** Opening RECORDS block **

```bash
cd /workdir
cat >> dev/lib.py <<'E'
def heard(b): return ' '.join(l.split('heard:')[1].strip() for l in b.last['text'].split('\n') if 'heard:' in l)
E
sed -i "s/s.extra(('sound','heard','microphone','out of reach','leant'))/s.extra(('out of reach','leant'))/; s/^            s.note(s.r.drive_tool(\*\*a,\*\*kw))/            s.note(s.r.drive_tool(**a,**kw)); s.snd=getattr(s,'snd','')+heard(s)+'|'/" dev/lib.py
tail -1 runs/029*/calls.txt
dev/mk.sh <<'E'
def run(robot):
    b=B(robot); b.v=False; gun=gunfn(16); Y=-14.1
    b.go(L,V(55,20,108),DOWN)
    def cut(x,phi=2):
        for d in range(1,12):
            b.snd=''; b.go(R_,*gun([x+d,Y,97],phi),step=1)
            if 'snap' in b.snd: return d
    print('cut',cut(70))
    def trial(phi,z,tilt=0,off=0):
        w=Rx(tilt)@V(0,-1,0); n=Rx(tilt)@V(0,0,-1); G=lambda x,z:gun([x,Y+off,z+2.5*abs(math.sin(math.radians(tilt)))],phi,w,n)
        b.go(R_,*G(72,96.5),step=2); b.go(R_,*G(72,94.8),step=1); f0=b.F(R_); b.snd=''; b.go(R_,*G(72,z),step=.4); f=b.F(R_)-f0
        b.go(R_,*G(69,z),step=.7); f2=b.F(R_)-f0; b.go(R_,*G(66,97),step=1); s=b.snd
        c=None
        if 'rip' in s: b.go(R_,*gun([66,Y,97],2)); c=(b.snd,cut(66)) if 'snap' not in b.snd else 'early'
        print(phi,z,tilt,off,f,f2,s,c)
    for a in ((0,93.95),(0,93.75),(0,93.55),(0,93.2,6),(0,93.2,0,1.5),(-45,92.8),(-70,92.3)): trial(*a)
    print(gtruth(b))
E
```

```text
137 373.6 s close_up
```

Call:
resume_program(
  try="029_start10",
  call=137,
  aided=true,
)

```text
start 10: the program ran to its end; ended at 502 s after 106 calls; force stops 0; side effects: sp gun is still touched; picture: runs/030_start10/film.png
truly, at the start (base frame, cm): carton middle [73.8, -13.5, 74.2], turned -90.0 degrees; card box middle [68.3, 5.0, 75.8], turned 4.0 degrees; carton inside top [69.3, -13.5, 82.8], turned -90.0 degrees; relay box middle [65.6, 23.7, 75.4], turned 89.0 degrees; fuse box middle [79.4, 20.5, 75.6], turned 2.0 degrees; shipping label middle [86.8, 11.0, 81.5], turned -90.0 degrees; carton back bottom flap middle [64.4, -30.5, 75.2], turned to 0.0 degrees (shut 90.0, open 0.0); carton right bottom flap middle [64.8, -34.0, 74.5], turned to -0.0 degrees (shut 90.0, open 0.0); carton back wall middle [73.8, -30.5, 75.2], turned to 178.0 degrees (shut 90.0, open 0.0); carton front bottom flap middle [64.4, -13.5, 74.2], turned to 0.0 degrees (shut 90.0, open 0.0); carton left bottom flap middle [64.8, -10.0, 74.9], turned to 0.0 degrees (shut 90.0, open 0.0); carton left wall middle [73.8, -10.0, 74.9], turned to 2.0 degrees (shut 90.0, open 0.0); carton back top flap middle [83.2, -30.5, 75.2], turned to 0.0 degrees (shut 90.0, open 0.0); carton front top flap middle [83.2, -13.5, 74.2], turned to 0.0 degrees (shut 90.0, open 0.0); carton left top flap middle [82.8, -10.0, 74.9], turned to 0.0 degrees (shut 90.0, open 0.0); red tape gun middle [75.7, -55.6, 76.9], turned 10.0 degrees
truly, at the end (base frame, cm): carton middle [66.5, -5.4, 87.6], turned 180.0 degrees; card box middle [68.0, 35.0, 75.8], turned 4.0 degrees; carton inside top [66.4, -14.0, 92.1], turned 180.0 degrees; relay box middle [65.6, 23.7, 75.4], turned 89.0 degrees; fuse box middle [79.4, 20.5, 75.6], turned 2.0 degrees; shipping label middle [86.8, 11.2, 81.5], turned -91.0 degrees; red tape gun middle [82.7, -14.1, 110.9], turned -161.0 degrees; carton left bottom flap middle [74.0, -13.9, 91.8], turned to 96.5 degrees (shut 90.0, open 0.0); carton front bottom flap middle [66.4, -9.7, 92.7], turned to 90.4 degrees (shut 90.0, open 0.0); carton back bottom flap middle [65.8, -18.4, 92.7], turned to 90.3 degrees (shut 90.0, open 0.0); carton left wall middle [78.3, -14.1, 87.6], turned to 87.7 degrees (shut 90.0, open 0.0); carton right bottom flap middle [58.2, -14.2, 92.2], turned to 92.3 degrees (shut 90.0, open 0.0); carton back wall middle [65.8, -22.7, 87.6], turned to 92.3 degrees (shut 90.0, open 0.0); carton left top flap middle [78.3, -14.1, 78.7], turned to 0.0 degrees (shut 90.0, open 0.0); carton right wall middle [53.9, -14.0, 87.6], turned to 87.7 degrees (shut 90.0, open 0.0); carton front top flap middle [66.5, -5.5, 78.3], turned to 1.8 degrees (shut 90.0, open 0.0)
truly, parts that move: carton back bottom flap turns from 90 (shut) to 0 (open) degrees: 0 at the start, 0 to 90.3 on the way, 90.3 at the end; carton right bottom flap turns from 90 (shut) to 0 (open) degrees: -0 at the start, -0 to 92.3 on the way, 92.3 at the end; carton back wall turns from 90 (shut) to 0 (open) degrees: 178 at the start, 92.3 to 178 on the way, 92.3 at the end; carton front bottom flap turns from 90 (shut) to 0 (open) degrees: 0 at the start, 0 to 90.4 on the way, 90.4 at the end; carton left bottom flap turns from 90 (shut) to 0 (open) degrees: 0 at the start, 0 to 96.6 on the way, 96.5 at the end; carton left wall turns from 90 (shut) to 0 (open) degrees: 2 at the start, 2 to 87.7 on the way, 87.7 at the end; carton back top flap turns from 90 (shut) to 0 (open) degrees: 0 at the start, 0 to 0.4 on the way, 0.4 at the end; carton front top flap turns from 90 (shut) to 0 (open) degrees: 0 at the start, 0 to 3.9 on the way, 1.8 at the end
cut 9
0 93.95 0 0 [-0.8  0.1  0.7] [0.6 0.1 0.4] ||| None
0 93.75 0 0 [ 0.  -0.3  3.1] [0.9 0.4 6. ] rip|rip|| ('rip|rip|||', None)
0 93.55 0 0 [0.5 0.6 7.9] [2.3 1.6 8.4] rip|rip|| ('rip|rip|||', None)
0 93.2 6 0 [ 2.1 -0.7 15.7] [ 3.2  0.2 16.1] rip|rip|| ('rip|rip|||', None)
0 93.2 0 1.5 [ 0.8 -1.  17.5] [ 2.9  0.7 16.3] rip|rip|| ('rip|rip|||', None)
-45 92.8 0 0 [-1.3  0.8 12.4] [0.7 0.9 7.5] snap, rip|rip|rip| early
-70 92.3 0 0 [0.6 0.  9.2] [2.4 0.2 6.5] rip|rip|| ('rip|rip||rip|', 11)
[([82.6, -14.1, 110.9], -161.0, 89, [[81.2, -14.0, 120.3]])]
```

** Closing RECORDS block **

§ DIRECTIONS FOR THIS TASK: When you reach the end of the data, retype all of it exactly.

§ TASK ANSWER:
```bash
cd /workdir
cat >> dev/lib.py <<'E'
def heard(b): return ' '.join(l.split('heard:')[1].strip() for l in b.last['text'].split('\n') if 'heard:' in l)
E
sed -i "s/s.extra(('sound','heard','microphone','out of reach','leant'))/s.extra(('out of reach','leant'))/; s/^            s.note(s.r.drive_tool(\*\*a,\*\*kw))/            s.note(s.r.drive_tool(**a,**kw)); s.snd=getattr(s,'snd','')+heard(s)+'|'/" dev/lib.py
tail -1 runs/029*/calls.txt
dev/mk.sh <<'E'
def run(robot):
    b=B(robot); b.v=False; gun=gunfn(16); Y=-14.1
    b.go(L,V(55,20,108),DOWN)
    def cut(x,phi=2):
        for d in range(1,12):
            b.snd=''; b.go(R_,*gun([x+d,Y,97],phi),step=1)
            if 'snap' in b.snd: return d
    print('cut',cut(70))
    def trial(phi,z,tilt=0,off=0):
        w=Rx(tilt)@V(0,-1,0); n=Rx(tilt)@V(0,0,-1); G=lambda x,z:gun([x,Y+off,z+2.5*abs(math.sin(math.radians(tilt)))],phi,w,n)
        b.go(R_,*G(72,96.5),step=2); b.go(R_,*G(72,94.8),step=1); f0=b.F(R_); b.snd=''; b.go(R_,*G(72,z),step=.4); f=b.F(R_)-f0
        b.go(R_,*G(69,z),step=.7); f2=b.F(R_)-f0; b.go(R_,*G(66,97),step=1); s=b.snd
        c=None
        if 'rip' in s: b.go(R_,*gun([66,Y,97],2)); c=(b.snd,cut(66)) if 'snap' not in b.snd else 'early'
        print(phi,z,tilt,off,f,f2,s,c)
    for a in ((0,93.95),(0,93.75),(0,93.55),(0,93.2,6),(0,93.2,0,1.5),(-45,92.8),(-70,92.3)): trial(*a)
    print(gtruth(b))
E
```

```text
137 373.6 s close_up
```

Call:
resume_program(
  try="029_start10",
  call=137,
  aided=true,
)

```text
start 10: the program ran to its end; ended at 502 s after 106 calls; force stops 0; side effects: sp gun is still touched; picture: runs/030_start10/film.png
truly, at the start (base frame, cm): carton middle [73.8, -13.5, 74.2], turned -90.0 degrees; card box middle [68.3, 5.0, 75.8], turned 4.0 degrees; carton inside top [69.3, -13.5, 82.8], turned -90.0 degrees; relay box middle [65.6, 23.7, 75.4], turned 89.0 degrees; fuse box middle [79.4, 20.5, 75.6], turned 2.0 degrees; shipping label middle [86.8, 11.0, 81.5], turned -90.0 degrees; carton back bottom flap middle [64.4, -30.5, 75.2], turned to 0.0 degrees (shut 90.0, open 0.0); carton right bottom flap middle [64.8, -34.0, 74.5], turned to -0.0 degrees (shut 90.0, open 0.0); carton back wall middle [73.8, -30.5, 75.2], turned to 178.0 degrees (shut 90.0, open 0.0); carton front bottom flap middle [64.4, -13.5, 74.2], turned to 0.0 degrees (shut 90.0, open 0.0); carton left bottom flap middle [64.8, -10.0, 74.9], turned to 0.0 degrees (shut 90.0, open 0.0); carton left wall middle [73.8, -10.0, 74.9], turned to 2.0 degrees (shut 90.0, open 0.0); carton back top flap middle [83.2, -30.5, 75.2], turned to 0.0 degrees (shut 90.0, open 0.0); carton front top flap middle [83.2, -13.5, 74.2], turned to 0.0 degrees (shut 90.0, open 0.0); carton left top flap middle [82.8, -10.0, 74.9], turned to 0.0 degrees (shut 90.0, open 0.0); red tape gun middle [75.7, -55.6, 76.9], turned 10.0 degrees
truly, at the end (base frame, cm): carton middle [66.5, -5.4, 87.6], turned 180.0 degrees; card box middle [68.0, 35.0, 75.8], turned 4.0 degrees; carton inside top [66.4, -14.0, 92.1], turned 180.0 degrees; relay box middle [65.6, 23.7, 75.4], turned 89.0 degrees; fuse box middle [79.4, 20.5, 75.6], turned 2.0 degrees; shipping label middle [86.8, 11.2, 81.5], turned -91.0 degrees; red tape gun middle [82.7, -14.1, 110.9], turned -161.0 degrees; carton left bottom flap middle [74.0, -13.9, 91.8], turned to 96.5 degrees (shut 90.0, open 0.0); carton front bottom flap middle [66.4, -9.7, 92.7], turned to 90.4 degrees (shut 90.0, open 0.0); carton back bottom flap middle [65.8, -18.4, 92.7], turned to 90.3 degrees (shut 90.0, open 0.0); carton left wall middle [78.3, -14.1, 87.6], turned to 87.7 degrees (shut 90.0, open 0.0); carton right bottom flap middle [58.2, -14.2, 92.2], turned to 92.3 degrees (shut 90.0, open 0.0); carton back wall middle [65.8, -22.7, 87.6], turned to 92.3 degrees (shut 90.0, open 0.0); carton left top flap middle [78.3, -14.1, 78.7], turned to 0.0 degrees (shut 90.0, open 0.0); carton right wall middle [53.9, -14.0, 87.6], turned to 87.7 degrees (shut 90.0, open 0.0); carton front top flap middle [66.5, -5.5, 78.3], turned to 1.8 degrees (shut 90.0, open 0.0)
truly, parts that move: carton back bottom flap turns from 90 (shut) to 0 (open) degrees: 0 at the start, 0 to 90.3 on the way, 90.3 at the end; carton right bottom flap turns from 90 (shut) to 0 (open) degrees: -0 at the start, -0 to 92.3 on the way, 92.3 at the end; carton back wall turns from 90 (shut) to 0 (open) degrees: 178 at the start, 92.3 to 178 on the way, 92.3 at the end; carton front bottom flap turns from 90 (shut) to 0 (open) degrees: 0 at the start, 0 to 90.4 on the way, 90.4 at the end; carton left bottom flap turns from 90 (shut) to 0 (open) degrees: 0 at the start, 0 to 96.6 on the way, 96.5 at the end; carton left wall turns from 90 (shut) to 0 (open) degrees: 2 at the start, 2 to 87.7 on the way, 87.7 at the end; carton back top flap turns from 90 (shut) to 0 (open) degrees: 0 at the start, 0 to 0.4 on the way, 0.4 at the end; carton front top flap turns from 90 (shut) to 0 (open) degrees: 0 at the start, 0 to 3.9 on the way, 1.8 at the end
cut 9
0 93.95 0 0 [-0.8  0.1  0.7] [0.6 0.1 0.4] ||| None
0 93.75 0 0 [ 0.  -0.3  3.1] [0.9 0.4 6. ] rip|rip|| ('rip|rip|||', None)
0 93.55 0 0 [0.5 0.6 7.9] [2.3 1.6 8.4] rip|rip|| ('rip|rip|||', None)
0 93.2 6 0 [ 2.1 -0.7 15.7] [ 3.2  0.2 16.1] rip|rip|| ('rip|rip|||', None)
0 93.2 0 1.5 [ 0.8 -1.  17.5] [ 2.9  0.7 16.3] rip|rip|| ('rip|rip|||', None)
-45 92.8 0 0 [-1.3  0.8 12.4] [0.7 0.9 7.5] snap, rip|rip|rip| early
-70 92.3 0 0 [0.6 0.  9.2] [2.4 0.2 6.5] rip|rip|| ('rip|rip||rip|', 11)
[([82.6, -14.1, 110.9], -161.0, 89, [[81.2, -14.0, 120.3]])]
```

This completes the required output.